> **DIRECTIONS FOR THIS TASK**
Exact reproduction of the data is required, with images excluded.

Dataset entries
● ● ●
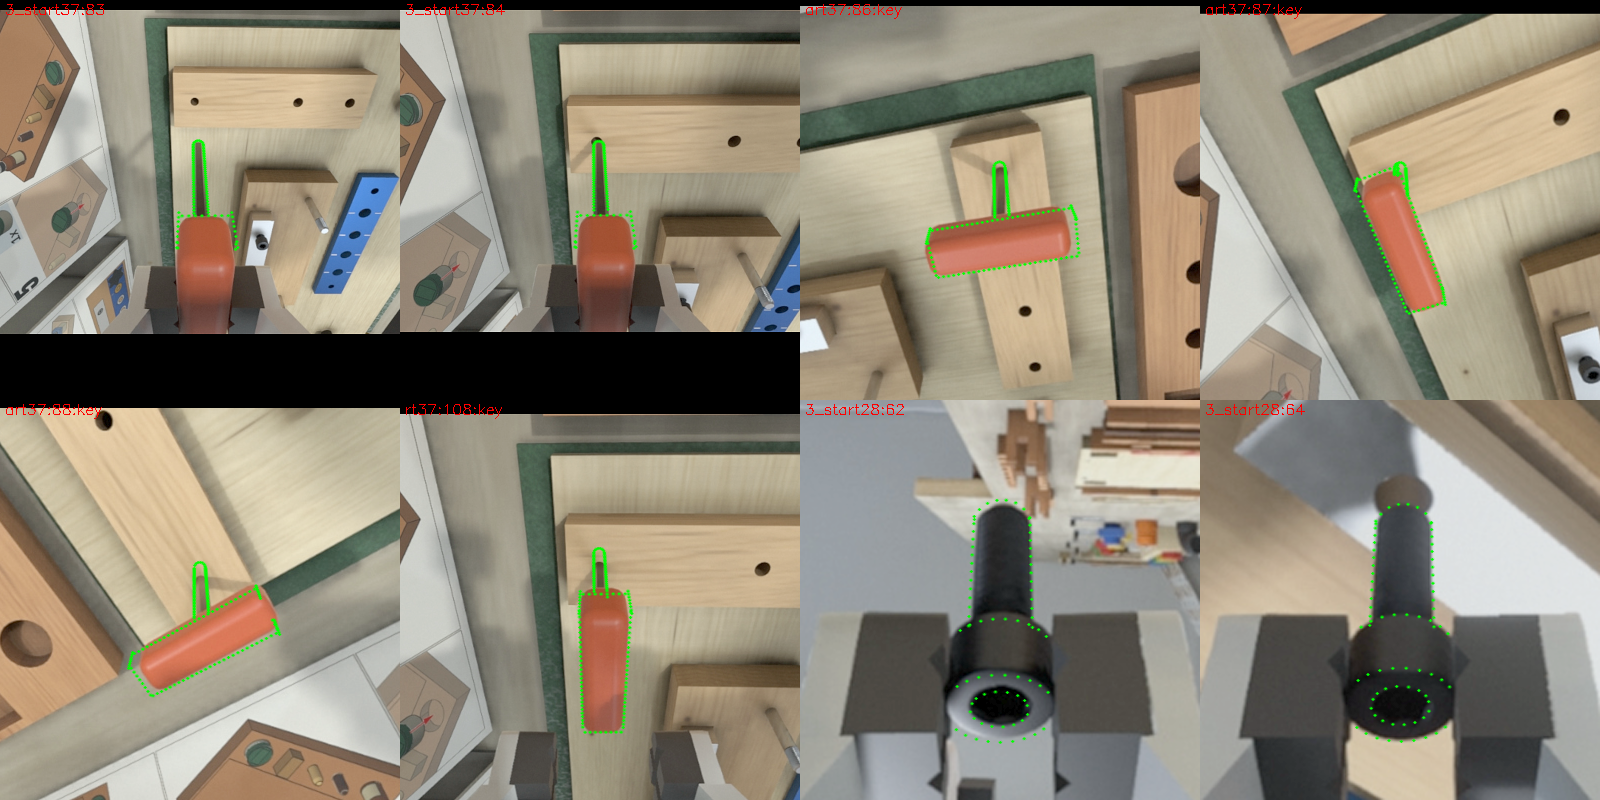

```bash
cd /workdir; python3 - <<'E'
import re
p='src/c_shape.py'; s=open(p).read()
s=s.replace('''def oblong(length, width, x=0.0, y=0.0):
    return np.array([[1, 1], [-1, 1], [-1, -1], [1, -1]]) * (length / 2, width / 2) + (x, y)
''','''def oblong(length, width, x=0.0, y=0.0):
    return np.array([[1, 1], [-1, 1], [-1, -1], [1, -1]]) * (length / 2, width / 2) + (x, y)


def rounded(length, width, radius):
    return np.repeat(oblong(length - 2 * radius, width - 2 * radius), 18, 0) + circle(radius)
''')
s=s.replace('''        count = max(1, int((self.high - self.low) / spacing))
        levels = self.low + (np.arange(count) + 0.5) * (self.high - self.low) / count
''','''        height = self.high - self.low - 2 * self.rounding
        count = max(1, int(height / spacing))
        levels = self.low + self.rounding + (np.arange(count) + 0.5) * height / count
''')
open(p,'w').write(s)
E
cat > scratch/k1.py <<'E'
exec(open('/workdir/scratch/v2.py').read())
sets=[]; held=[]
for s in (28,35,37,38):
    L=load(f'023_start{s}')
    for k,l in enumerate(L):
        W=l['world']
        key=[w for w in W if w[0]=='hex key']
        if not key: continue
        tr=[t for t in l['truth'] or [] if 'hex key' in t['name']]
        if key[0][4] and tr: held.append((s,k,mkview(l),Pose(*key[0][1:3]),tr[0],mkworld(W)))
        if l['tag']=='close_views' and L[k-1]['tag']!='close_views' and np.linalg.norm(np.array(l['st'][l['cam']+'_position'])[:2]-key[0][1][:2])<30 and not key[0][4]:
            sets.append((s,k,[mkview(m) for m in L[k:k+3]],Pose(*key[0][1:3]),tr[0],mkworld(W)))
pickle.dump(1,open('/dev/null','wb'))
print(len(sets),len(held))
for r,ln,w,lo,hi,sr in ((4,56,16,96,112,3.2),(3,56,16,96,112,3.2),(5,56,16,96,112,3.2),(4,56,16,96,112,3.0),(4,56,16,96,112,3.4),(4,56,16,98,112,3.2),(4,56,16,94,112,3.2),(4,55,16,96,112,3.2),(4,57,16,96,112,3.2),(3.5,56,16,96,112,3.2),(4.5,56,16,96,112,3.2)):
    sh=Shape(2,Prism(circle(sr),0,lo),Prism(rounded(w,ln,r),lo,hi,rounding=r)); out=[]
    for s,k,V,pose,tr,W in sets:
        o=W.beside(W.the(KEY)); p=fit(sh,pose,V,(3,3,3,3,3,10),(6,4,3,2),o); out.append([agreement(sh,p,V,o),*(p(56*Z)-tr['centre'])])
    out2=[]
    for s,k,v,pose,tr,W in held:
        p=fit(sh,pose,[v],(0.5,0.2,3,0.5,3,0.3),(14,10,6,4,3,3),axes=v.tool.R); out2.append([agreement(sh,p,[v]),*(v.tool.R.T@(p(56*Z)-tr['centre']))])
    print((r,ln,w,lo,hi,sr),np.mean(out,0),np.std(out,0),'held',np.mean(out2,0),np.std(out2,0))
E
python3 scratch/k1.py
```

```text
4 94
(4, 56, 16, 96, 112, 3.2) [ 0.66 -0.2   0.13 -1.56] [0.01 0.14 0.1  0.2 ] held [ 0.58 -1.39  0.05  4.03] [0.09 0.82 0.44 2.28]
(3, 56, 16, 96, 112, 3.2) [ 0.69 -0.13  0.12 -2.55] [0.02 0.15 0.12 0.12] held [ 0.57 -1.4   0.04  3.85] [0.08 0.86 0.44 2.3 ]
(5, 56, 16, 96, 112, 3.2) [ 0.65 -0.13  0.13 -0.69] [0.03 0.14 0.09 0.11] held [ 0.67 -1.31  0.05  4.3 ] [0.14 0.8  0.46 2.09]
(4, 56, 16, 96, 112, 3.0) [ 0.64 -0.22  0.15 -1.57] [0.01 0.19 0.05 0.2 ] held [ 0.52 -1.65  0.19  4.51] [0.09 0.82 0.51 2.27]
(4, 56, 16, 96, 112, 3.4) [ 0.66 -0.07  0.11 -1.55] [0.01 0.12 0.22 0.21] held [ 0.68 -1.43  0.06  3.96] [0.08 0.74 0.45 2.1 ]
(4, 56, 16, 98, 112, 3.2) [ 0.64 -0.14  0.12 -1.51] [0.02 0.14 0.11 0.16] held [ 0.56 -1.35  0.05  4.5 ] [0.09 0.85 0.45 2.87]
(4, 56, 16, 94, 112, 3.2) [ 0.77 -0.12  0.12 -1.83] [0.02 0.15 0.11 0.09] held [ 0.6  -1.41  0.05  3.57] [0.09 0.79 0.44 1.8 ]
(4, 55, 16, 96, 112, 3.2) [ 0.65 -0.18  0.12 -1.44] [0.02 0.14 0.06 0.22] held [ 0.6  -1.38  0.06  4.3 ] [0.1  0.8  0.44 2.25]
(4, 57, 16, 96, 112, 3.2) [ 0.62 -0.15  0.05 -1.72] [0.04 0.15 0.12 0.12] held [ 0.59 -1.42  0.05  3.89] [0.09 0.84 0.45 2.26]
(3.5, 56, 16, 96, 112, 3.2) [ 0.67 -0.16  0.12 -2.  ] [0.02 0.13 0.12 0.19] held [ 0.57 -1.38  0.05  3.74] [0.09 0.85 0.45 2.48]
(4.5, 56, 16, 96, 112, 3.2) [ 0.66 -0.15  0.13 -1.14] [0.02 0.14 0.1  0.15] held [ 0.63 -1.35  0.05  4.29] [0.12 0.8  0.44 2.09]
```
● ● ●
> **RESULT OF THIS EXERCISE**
```bash
cd /workdir; python3 - <<'E'
import re
p='src/c_shape.py'; s=open(p).read()
s=s.replace('''def oblong(length, width, x=0.0, y=0.0):
    return np.array([[1, 1], [-1, 1], [-1, -1], [1, -1]]) * (length / 2, width / 2) + (x, y)
''','''def oblong(length, width, x=0.0, y=0.0):
    return np.array([[1, 1], [-1, 1], [-1, -1], [1, -1]]) * (length / 2, width / 2) + (x, y)


def rounded(length, width, radius):
    return np.repeat(oblong(length - 2 * radius, width - 2 * radius), 18, 0) + circle(radius)
''')
s=s.replace('''        count = max(1, int((self.high - self.low) / spacing))
        levels = self.low + (np.arange(count) + 0.5) * (self.high - self.low) / count
''','''        height = self.high - self.low - 2 * self.rounding
        count = max(1, int(height / spacing))
        levels = self.low + self.rounding + (np.arange(count) + 0.5) * height / count
''')
open(p,'w').write(s)
E
cat > scratch/k1.py <<'E'
exec(open('/workdir/scratch/v2.py').read())
sets=[]; held=[]
for s in (28,35,37,38):
    L=load(f'023_start{s}')
    for k,l in enumerate(L):
        W=l['world']
        key=[w for w in W if w[0]=='hex key']
        if not key: continue
        tr=[t for t in l['truth'] or [] if 'hex key' in t['name']]
        if key[0][4] and tr: held.append((s,k,mkview(l),Pose(*key[0][1:3]),tr[0],mkworld(W)))
        if l['tag']=='close_views' and L[k-1]['tag']!='close_views' and np.linalg.norm(np.array(l['st'][l['cam']+'_position'])[:2]-key[0][1][:2])<30 and not key[0][4]:
            sets.append((s,k,[mkview(m) for m in L[k:k+3]],Pose(*key[0][1:3]),tr[0],mkworld(W)))
pickle.dump(1,open('/dev/null','wb'))
print(len(sets),len(held))
for r,ln,w,lo,hi,sr in ((4,56,16,96,112,3.2),(3,56,16,96,112,3.2),(5,56,16,96,112,3.2),(4,56,16,96,112,3.0),(4,56,16,96,112,3.4),(4,56,16,98,112,3.2),(4,56,16,94,112,3.2),(4,55,16,96,112,3.2),(4,57,16,96,112,3.2),(3.5,56,16,96,112,3.2),(4.5,56,16,96,112,3.2)):
    sh=Shape(2,Prism(circle(sr),0,lo),Prism(rounded(w,ln,r),lo,hi,rounding=r)); out=[]
    for s,k,V,pose,tr,W in sets:
        o=W.beside(W.the(KEY)); p=fit(sh,pose,V,(3,3,3,3,3,10),(6,4,3,2),o); out.append([agreement(sh,p,V,o),*(p(56*Z)-tr['centre'])])
    out2=[]
    for s,k,v,pose,tr,W in held:
        p=fit(sh,pose,[v],(0.5,0.2,3,0.5,3,0.3),(14,10,6,4,3,3),axes=v.tool.R); out2.append([agreement(sh,p,[v]),*(v.tool.R.T@(p(56*Z)-tr['centre']))])
    print((r,ln,w,lo,hi,sr),np.mean(out,0),np.std(out,0),'held',np.mean(out2,0),np.std(out2,0))
E
python3 scratch/k1.py
```

```text
4 94
(4, 56, 16, 96, 112, 3.2) [ 0.66 -0.2   0.13 -1.56] [0.01 0.14 0.1  0.2 ] held [ 0.58 -1.39  0.05  4.03] [0.09 0.82 0.44 2.28]
(3, 56, 16, 96, 112, 3.2) [ 0.69 -0.13  0.12 -2.55] [0.02 0.15 0.12 0.12] held [ 0.57 -1.4   0.04  3.85] [0.08 0.86 0.44 2.3 ]
(5, 56, 16, 96, 112, 3.2) [ 0.65 -0.13  0.13 -0.69] [0.03 0.14 0.09 0.11] held [ 0.67 -1.31  0.05  4.3 ] [0.14 0.8  0.46 2.09]
(4, 56, 16, 96, 112, 3.0) [ 0.64 -0.22  0.15 -1.57] [0.01 0.19 0.05 0.2 ] held [ 0.52 -1.65  0.19  4.51] [0.09 0.82 0.51 2.27]
(4, 56, 16, 96, 112, 3.4) [ 0.66 -0.07  0.11 -1.55] [0.01 0.12 0.22 0.21] held [ 0.68 -1.43  0.06  3.96] [0.08 0.74 0.45 2.1 ]
(4, 56, 16, 98, 112, 3.2) [ 0.64 -0.14  0.12 -1.51] [0.02 0.14 0.11 0.16] held [ 0.56 -1.35  0.05  4.5 ] [0.09 0.85 0.45 2.87]
(4, 56, 16, 94, 112, 3.2) [ 0.77 -0.12  0.12 -1.83] [0.02 0.15 0.11 0.09] held [ 0.6  -1.41  0.05  3.57] [0.09 0.79 0.44 1.8 ]
(4, 55, 16, 96, 112, 3.2) [ 0.65 -0.18  0.12 -1.44] [0.02 0.14 0.06 0.22] held [ 0.6  -1.38  0.06  4.3 ] [0.1  0.8  0.44 2.25]
(4, 57, 16, 96, 112, 3.2) [ 0.62 -0.15  0.05 -1.72] [0.04 0.15 0.12 0.12] held [ 0.59 -1.42  0.05  3.89] [0.09 0.84 0.45 2.26]
(3.5, 56, 16, 96, 112, 3.2) [ 0.67 -0.16  0.12 -2.  ] [0.02 0.13 0.12 0.19] held [ 0.57 -1.38  0.05  3.74] [0.09 0.85 0.45 2.48]
(4.5, 56, 16, 96, 112, 3.2) [ 0.66 -0.15  0.13 -1.14] [0.02 0.14 0.1  0.15] held [ 0.63 -1.35  0.05  4.29] [0.12 0.8  0.44 2.09]
```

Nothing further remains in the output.